Nothing kills a movie like a funeral. Not always, of course. The march to the cemetery in John Ford’s The Sun Shines Bright (1953) is a folkloric triumph. The occasion in Abel Ferrara’s The Funeral (1996) serves as a rich background. But a funeral that exists mostly to increase a bathos quotient can bring a movie to a sudden halt. And movies are like sharks: If they stop moving, they die.
That’s a lesson the only lesson to be drawn from The 5th Quarter, a 2009 effort just now making its way to theaters. The movie’s basis is a true story about the 2006 Wake Forest University football team, which upended all expectations to win its conference. According to the movie, much of the credit goes to a player whose younger brother, a high schooler, died in a car crash and who dedicated the football season to his brother’s memory. His teammates were thus inspired to perhaps play above their talents; the rest is collegiate sports history.
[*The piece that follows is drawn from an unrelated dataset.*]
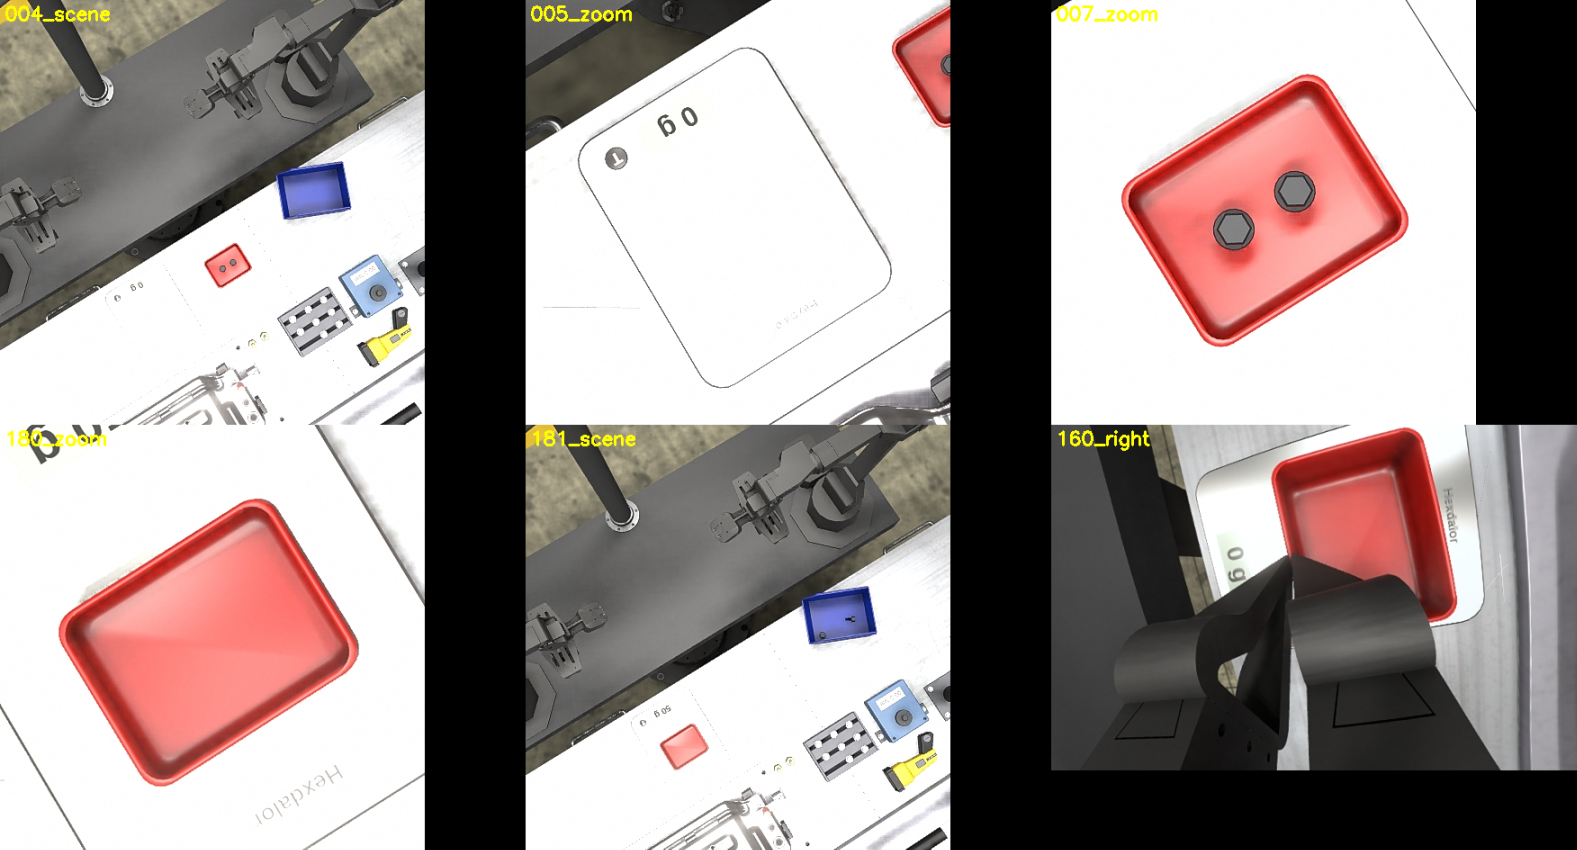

The movie’s opening 25 minutes are given over to, first, establishing absolutely and beyond any shadow of a doubt, that the fatal car crash was not the hero’s brother’s fault, no way, uh-uh. After that, Aidan Quinn, who plays the victim’s father, turns his considerable talents towards producing a hysterical, rafter-shaking depiction of grief. If nothing else, it lends the movie a ot of energy.
Then comes the funeral: Solemn remembrance, moist eyes, hierarchy (God’s will, etc.) reestablished. It takes a while. Writer-director Rick Bieber has trouble unifying space. Emotion contracts. Conflict vanishes. The movie sinks like a sub.
That’s about all there is to talk about. The rest is all television on a movie screen.